Saturday, February 28, 2015

28/02/15


the day after mommy's birthday vacation.. 

6 years, after 6 years finally, finally we got to see them, touch them, eat at the same table and we hugged, some were holding tears ..me too. We have missed you so much. Everything looked good. We tried so hard to take things funny but we all know this is just a part of human weakness. Nothing is fun here, its just another way to go through this part of lost life. I have never accepted 'stay strong' in my life because i accepted weakness as a part of me and i have no idea what the hell is strong we are just human. So much emotions,  so soft and so fragile. All memories brought up hurts so much, I will never forget those tears in her eyes. I always ask myself why did bad things like this happen to us? Why us? then I never got an answer, never. And, I laughed. They dont know.. I cried so much, I blamed so much, I hated so much. I am just an ordinary girl who wishes to trade something to get those things back but the cruelest murderer is greed. 


- - - -You're killing yourself - - - -


x x

Saturday, February 14, 2015

When i say 'I love you', he says 'Thank you"


------- meanwhile my valentine is currently cooking our dinner downstairs ------

Hey valentine,

How awkward to have such valentine who would literally have gone to the florist two days before Feb 14 with his girlfriend and proudly presented to her what color of wrapping papers she probably will be seeing the next two days. Being able to know that someone like you is a dream because we still do our things and we are boring together. That every-Saturday-girlfriend's-place routine is getting so much aww from the groupie. Since the cheesy pasta meal for the first time i got addicted to the way you talk, the things you do and them big eyes. Unpleasant things that i risk us to let you know you began to make things better which surprised me every now and then. "could you just be lil more rational?", the only thing you say to me when i was getting on your nerves sorry bae. The solution to me pms is lovely.

Last time when i saw this {i'll be there for you when you're sad/down} i thought i'll only feel sad bcs of him then why do i need him?? but this never happened when we are together. I say 'im crying' shamelessly idk why and he will call right away and tell me 'let me protect you'. & this fellow dont really hurt me at all. He knows how 'thin' my 'skin' is .. Thats the greatest gift and im so thankful. I knew i can do all this i can handle things without being depending on anybody else all the time but you know there are assholes out there and thats when he will be my hero.

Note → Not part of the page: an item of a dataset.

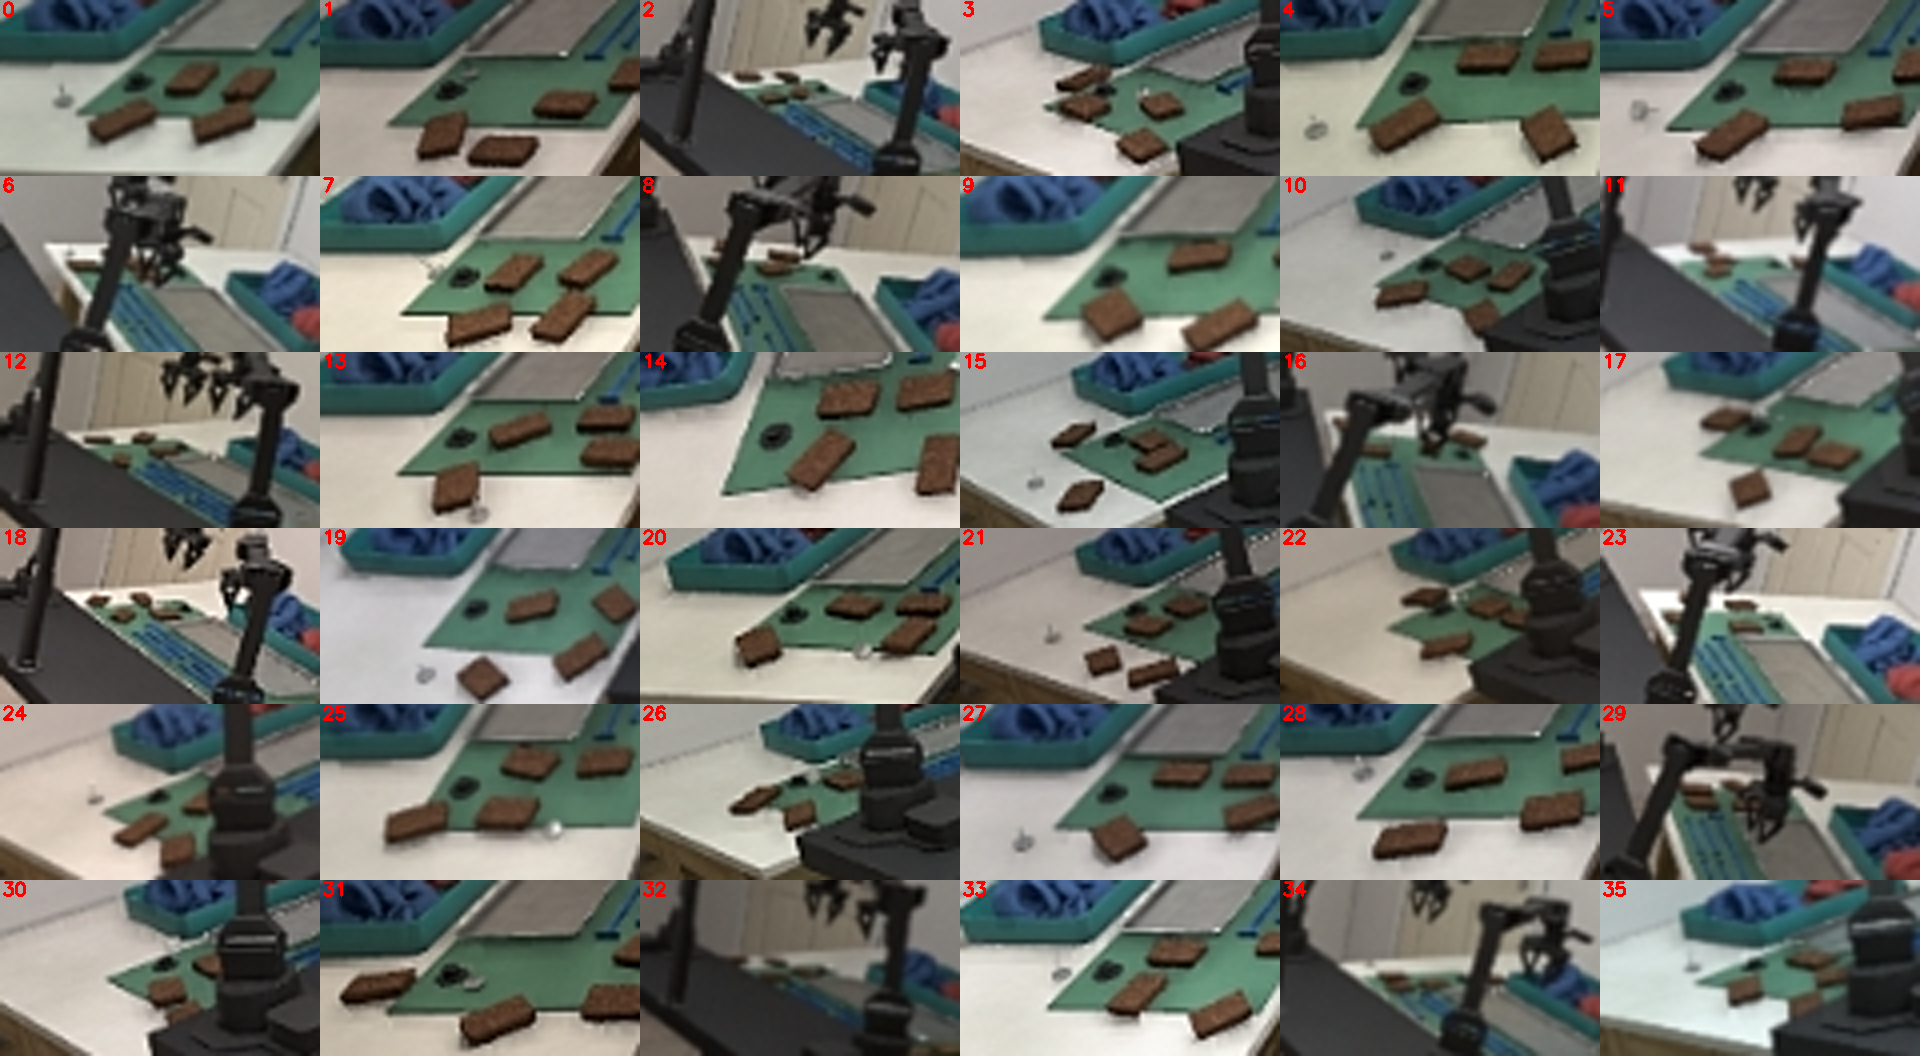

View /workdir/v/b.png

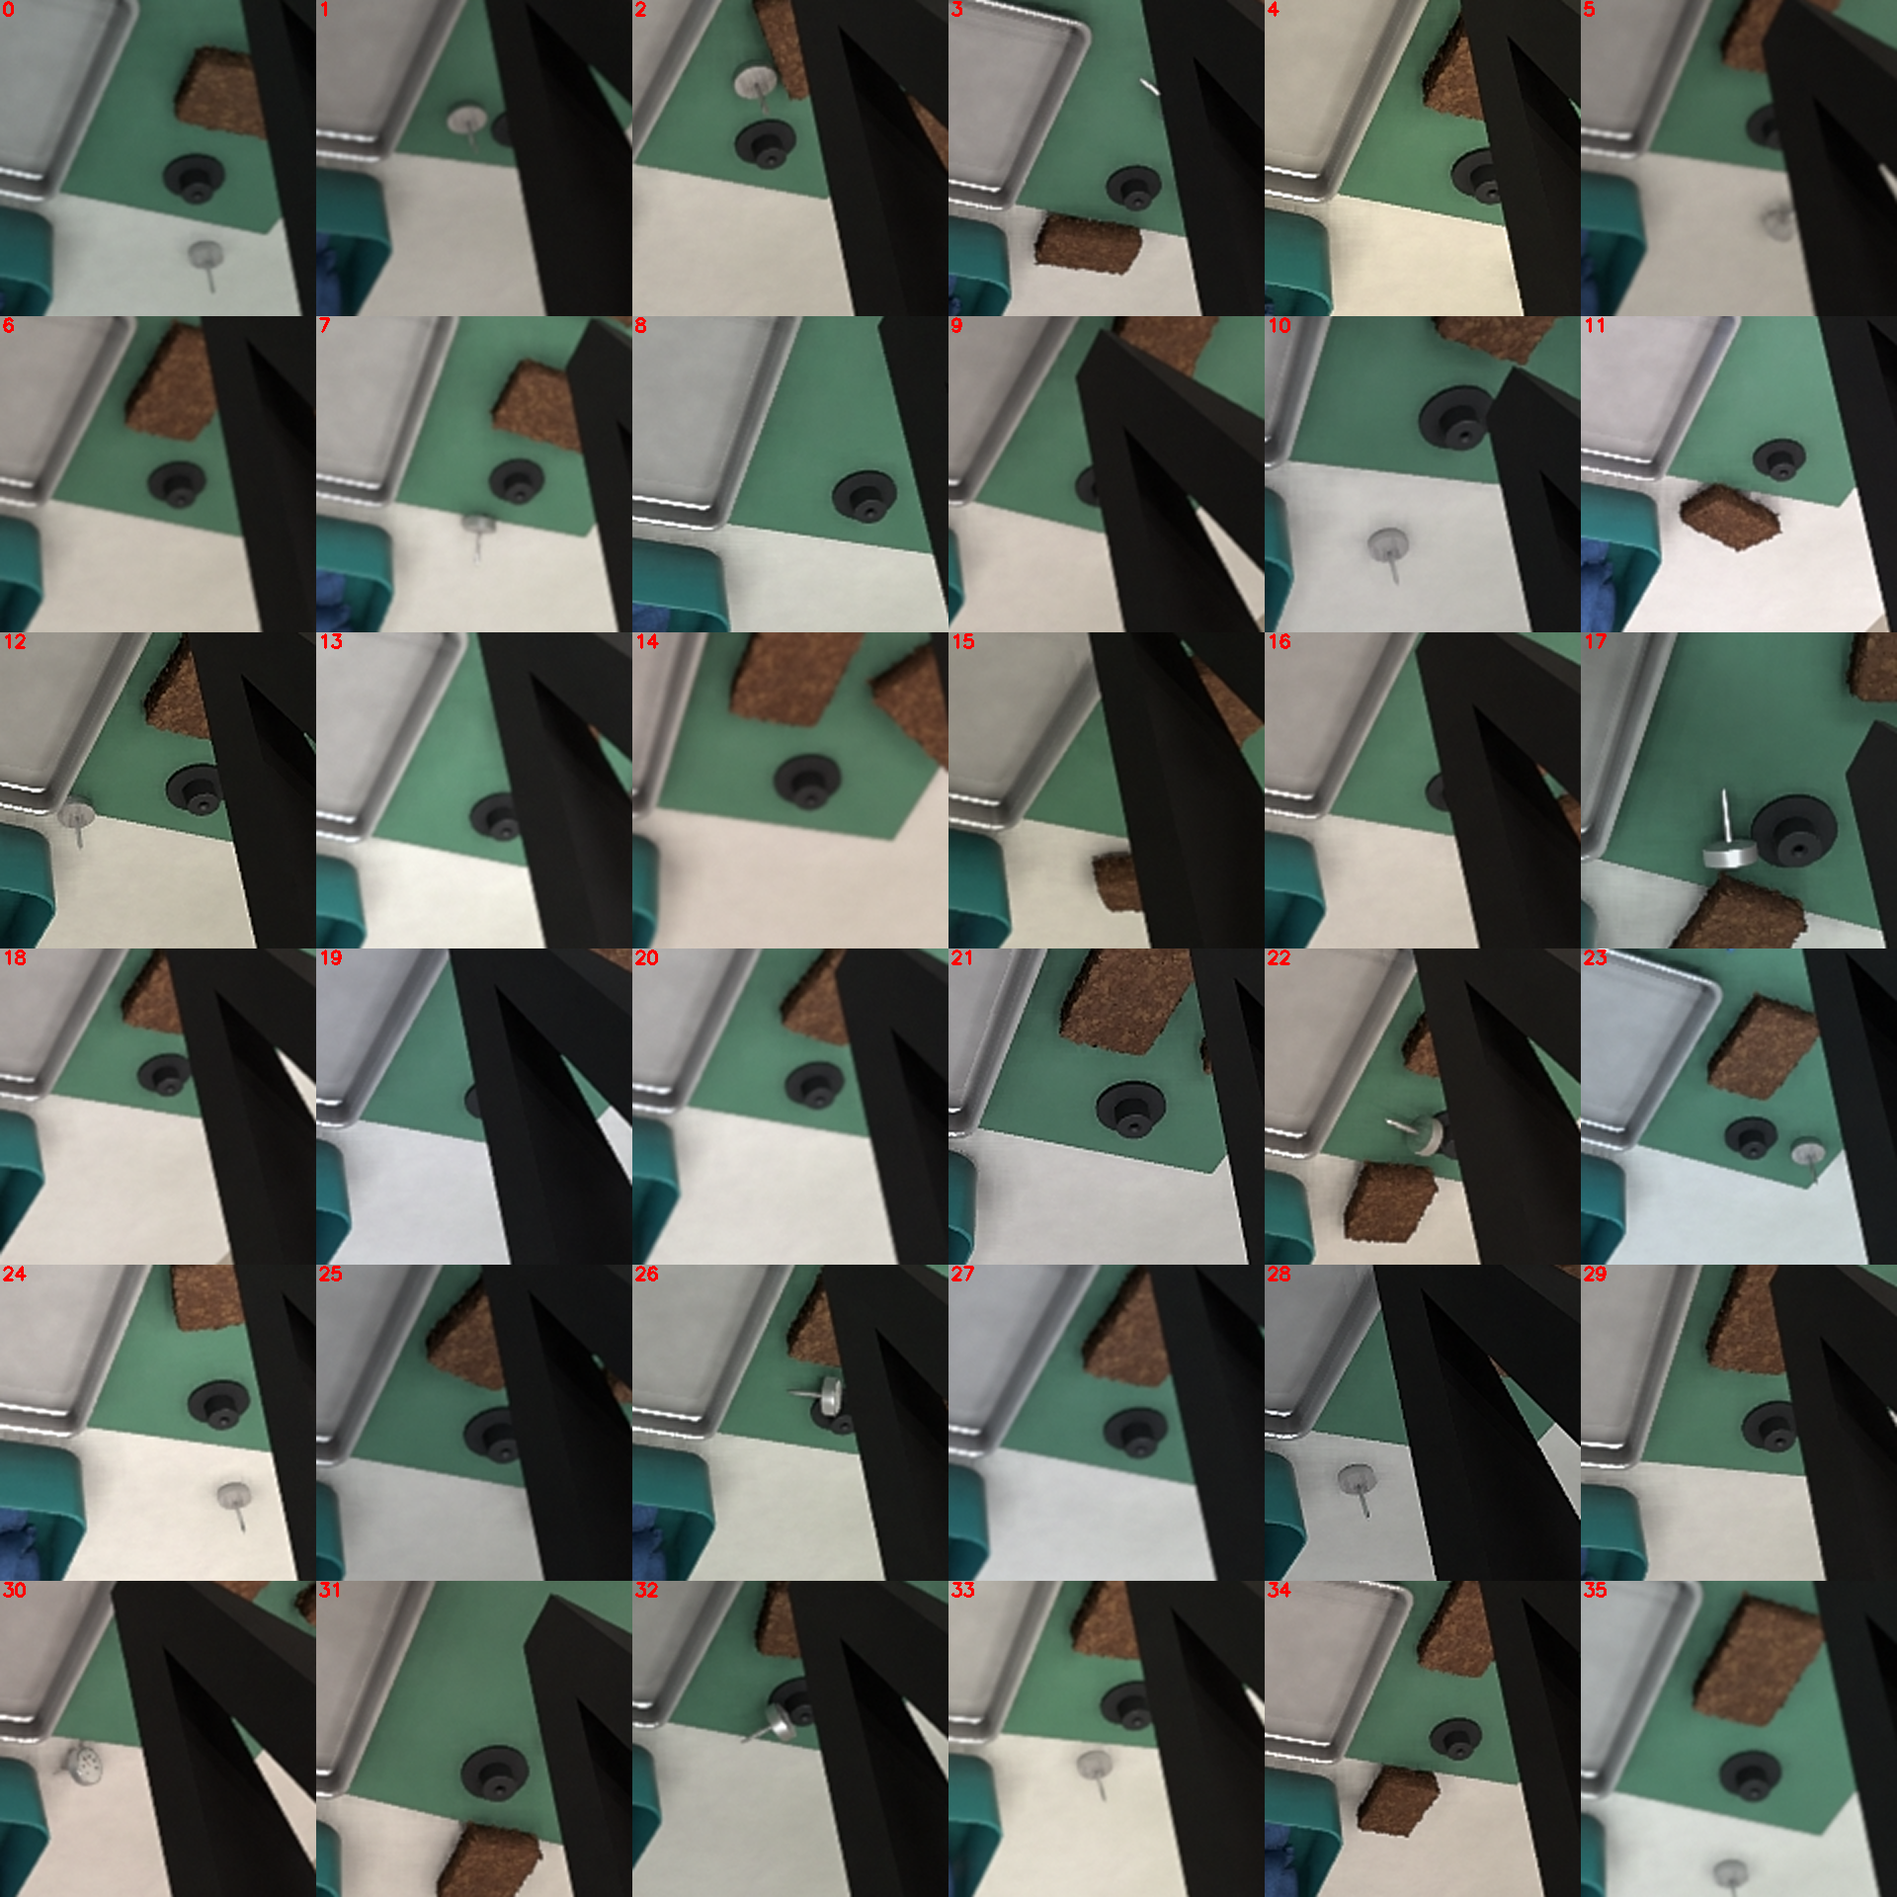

He took videos wherever he went on trip without me. I got distracted by his sweetness. I couldn't focus on places he was trying to show me, i was smiling through the video because of his efforts are always so heart warming and true. && something very important is that he cooks he is a good cook. I cant count the amount of time he ordered me to 'go watch tv and wait i'll cook'. I appreciate his move to slowly let me join in with their family so that he can let me stay in and he will go for football roarrr and there's so much love from them. He poops rainbow in the sky for me every day when i can hear him arrived at the college main door and we go for lunch. He holds my hand while drives as long as the speed is allowed him to do so ><

He got me flowers randomly and he will let the salesperson to take down the bag i want and pay for it without giving me any chances to stop him. He dont talk sweet, when i say 'i love you' he says 'thank you'. whyyyy bae why??? I will sometimes lay on his chest for a while when he is driving cz i want to sniff him yet 9 out of 10 times he wont give any response at all but is ok still love you.

Happy Valentines day, thank you for the dinner and them pretty roses.

T R U S T x F A I T H 



Monday, February 9, 2015

whats worth it

He held my hand so tight while laughed at me when the nurse was poking the needles into my skin today..

He let me sniffed him all the time and he smelled sourly hehe ew..
He talks to me every night and never said he wanted to sleep first until i voiced out.
He made me crazily mad at him.. quite often then he covered things up so fast that i wonder its the love or its his skill 
I can't think of a single issue that has changed over time since the day we met. Them people talked a lot but i chose to believe what i see and how i feel about this. 






we've all grown up 
it has come to a point where 'no' is hard to say, ego is taking over child-liked faith.
what meant to happen will find its way eventually.

"If you love someone, set them free."
---- our first love quote to each other



but sometimes,
 all we want to say is stay.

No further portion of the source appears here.